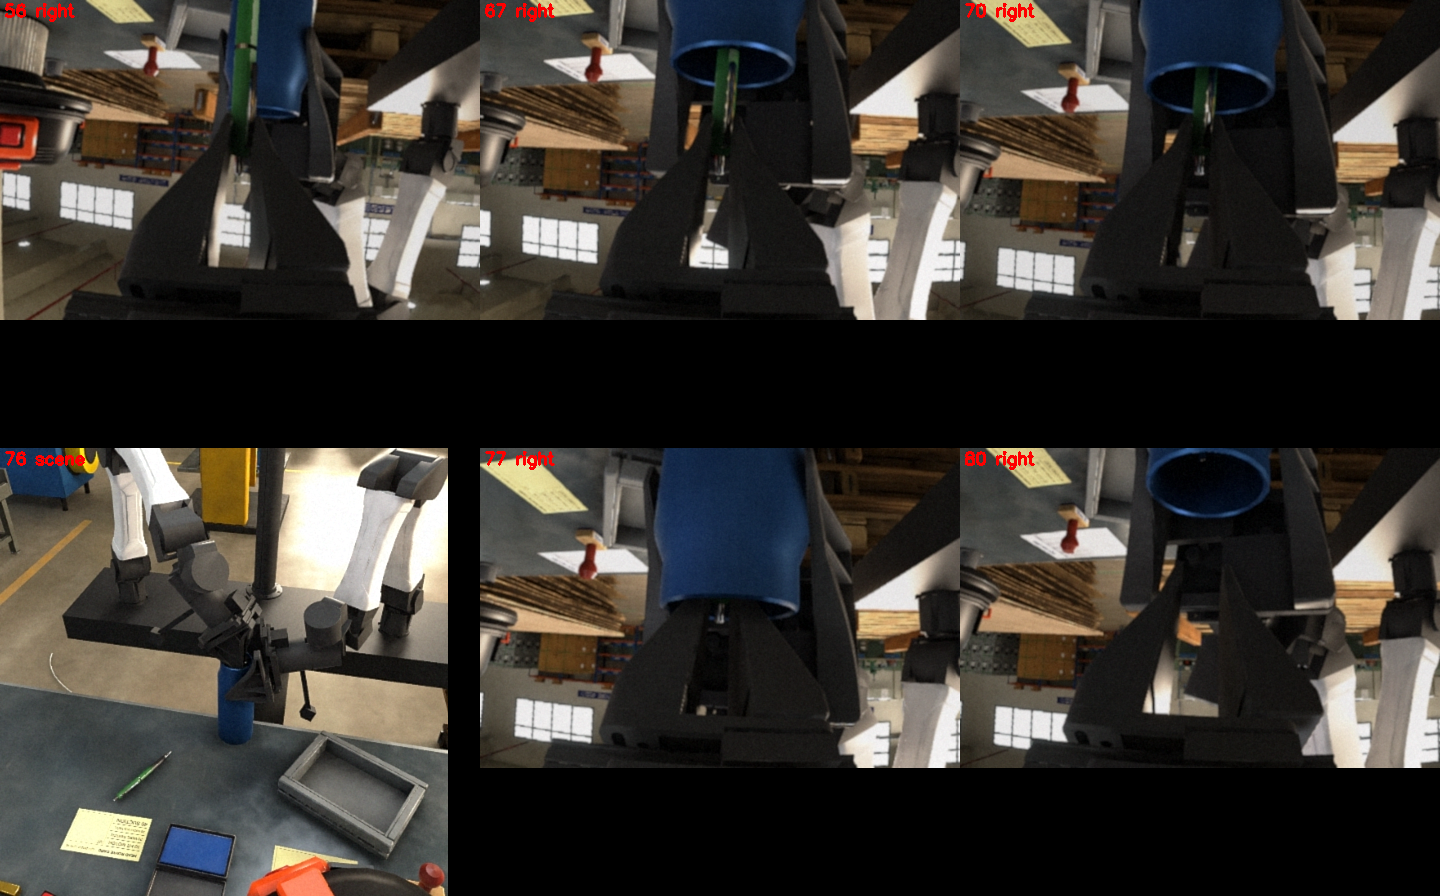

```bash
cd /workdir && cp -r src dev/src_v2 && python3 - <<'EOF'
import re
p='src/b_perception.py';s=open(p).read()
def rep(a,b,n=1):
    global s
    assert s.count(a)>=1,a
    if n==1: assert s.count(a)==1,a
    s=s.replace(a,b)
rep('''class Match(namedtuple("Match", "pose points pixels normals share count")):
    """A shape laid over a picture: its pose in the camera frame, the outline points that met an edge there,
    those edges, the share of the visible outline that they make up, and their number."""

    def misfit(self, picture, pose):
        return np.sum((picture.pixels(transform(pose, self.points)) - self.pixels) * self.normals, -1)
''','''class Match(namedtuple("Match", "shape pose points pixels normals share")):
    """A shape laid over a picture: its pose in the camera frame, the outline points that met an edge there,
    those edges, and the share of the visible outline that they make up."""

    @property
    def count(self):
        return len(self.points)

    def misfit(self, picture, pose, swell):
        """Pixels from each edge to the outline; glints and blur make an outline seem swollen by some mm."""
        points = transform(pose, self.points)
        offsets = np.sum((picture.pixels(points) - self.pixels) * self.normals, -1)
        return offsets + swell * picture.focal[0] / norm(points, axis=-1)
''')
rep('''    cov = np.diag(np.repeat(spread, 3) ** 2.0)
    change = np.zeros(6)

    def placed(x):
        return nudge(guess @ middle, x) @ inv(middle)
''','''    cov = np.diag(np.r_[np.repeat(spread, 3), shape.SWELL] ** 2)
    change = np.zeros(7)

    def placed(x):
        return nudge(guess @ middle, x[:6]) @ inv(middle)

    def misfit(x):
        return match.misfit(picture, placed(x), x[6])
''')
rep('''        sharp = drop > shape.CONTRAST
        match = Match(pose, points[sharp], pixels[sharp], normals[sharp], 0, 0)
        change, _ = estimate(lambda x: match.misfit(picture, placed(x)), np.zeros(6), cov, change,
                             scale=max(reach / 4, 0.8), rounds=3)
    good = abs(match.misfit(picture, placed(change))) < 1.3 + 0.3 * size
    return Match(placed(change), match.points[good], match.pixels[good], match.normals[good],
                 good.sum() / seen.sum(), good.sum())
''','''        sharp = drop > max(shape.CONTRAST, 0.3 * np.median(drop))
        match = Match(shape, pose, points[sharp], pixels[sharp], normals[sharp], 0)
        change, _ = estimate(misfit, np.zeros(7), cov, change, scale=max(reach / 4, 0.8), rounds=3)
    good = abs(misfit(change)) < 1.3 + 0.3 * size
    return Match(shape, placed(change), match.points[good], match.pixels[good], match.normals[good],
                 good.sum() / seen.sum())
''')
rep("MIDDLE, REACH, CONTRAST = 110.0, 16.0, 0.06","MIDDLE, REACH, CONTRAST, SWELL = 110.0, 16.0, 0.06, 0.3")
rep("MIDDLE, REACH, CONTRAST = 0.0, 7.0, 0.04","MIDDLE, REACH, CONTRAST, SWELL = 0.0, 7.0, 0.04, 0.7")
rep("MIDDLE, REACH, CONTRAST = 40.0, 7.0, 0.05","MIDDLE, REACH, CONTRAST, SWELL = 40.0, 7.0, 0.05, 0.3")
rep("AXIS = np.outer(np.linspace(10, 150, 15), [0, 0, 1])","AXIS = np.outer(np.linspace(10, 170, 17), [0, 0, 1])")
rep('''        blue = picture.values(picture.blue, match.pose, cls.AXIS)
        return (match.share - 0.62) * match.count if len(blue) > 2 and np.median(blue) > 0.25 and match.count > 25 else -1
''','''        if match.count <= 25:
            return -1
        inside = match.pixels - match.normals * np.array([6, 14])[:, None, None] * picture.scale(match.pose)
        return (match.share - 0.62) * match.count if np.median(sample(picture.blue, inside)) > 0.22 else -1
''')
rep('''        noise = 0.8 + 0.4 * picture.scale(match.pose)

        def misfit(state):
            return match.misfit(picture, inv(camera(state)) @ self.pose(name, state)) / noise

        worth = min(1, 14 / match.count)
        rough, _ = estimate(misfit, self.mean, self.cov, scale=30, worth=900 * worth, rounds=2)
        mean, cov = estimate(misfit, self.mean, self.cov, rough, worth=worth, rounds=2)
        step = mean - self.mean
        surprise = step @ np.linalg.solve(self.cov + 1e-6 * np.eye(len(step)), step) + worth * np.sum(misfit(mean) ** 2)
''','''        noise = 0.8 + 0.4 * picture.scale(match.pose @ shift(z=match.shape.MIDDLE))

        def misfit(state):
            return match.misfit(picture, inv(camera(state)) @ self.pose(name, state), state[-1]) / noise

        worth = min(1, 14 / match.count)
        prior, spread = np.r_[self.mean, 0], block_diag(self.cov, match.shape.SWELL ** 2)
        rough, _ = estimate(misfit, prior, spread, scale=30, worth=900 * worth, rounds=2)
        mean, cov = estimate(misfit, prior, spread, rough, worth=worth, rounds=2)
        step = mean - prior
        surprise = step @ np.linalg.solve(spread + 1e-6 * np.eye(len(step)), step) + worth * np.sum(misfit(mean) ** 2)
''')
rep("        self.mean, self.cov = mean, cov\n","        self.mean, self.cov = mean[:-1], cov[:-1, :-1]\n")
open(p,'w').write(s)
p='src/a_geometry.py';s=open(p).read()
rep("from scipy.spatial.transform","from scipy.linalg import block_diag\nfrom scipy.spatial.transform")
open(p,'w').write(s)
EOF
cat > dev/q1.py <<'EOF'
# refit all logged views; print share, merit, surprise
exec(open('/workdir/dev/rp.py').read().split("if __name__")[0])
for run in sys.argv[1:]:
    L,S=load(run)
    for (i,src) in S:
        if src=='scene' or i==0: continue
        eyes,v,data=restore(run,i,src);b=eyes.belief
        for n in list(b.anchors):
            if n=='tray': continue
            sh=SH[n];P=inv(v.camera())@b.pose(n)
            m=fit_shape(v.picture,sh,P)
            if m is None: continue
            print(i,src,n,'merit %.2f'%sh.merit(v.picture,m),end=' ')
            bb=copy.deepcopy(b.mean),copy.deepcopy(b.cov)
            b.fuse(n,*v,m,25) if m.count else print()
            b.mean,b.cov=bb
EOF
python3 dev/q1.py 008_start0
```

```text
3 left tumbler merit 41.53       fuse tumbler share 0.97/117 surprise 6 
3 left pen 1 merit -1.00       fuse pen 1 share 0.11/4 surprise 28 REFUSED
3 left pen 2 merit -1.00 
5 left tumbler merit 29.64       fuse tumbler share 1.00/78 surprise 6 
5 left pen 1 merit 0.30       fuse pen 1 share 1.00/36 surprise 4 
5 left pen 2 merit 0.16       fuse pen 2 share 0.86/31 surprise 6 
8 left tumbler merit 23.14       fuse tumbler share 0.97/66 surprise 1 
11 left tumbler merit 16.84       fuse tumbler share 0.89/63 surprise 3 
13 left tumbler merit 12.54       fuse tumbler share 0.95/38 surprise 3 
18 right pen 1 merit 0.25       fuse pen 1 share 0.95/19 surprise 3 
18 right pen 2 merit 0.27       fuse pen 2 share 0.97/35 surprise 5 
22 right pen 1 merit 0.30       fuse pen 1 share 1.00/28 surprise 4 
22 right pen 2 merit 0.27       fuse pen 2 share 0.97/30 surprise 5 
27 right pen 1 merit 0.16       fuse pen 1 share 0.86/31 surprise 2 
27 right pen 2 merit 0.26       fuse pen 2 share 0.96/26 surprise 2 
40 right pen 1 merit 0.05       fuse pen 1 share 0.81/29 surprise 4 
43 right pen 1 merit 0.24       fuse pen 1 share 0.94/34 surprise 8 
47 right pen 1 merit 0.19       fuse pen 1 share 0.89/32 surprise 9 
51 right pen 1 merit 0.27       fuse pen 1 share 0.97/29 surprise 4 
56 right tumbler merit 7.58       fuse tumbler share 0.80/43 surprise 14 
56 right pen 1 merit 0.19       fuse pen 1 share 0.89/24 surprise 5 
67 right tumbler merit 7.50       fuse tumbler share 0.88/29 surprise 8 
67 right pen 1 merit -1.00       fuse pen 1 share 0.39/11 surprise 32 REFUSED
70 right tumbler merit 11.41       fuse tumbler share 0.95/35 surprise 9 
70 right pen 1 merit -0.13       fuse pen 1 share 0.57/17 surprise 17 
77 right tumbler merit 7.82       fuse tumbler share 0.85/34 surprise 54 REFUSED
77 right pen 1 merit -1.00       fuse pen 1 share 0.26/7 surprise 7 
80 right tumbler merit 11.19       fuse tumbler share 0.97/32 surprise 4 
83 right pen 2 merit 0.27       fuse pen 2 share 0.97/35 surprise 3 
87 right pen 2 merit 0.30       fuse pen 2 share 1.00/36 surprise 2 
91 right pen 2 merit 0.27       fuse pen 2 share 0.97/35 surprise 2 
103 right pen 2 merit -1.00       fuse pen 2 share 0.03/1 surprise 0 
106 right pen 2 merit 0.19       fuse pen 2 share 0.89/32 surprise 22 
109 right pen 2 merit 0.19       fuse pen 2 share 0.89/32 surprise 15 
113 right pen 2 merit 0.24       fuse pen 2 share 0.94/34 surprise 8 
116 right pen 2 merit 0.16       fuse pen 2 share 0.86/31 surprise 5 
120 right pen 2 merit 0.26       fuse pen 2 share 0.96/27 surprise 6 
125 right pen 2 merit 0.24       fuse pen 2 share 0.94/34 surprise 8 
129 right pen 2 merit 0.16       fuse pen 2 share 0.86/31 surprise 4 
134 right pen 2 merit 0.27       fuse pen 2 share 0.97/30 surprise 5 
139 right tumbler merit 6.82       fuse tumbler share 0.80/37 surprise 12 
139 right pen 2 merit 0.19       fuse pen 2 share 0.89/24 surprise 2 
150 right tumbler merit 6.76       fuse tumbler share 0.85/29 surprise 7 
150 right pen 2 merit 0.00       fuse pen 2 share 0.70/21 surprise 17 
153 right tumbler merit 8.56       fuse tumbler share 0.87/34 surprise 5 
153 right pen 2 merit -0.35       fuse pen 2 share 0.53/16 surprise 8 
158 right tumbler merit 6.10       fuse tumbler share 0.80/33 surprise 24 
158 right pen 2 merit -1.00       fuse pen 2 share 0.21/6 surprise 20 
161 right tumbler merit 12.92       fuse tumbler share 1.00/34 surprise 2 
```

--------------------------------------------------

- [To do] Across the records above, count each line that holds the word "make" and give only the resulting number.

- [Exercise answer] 3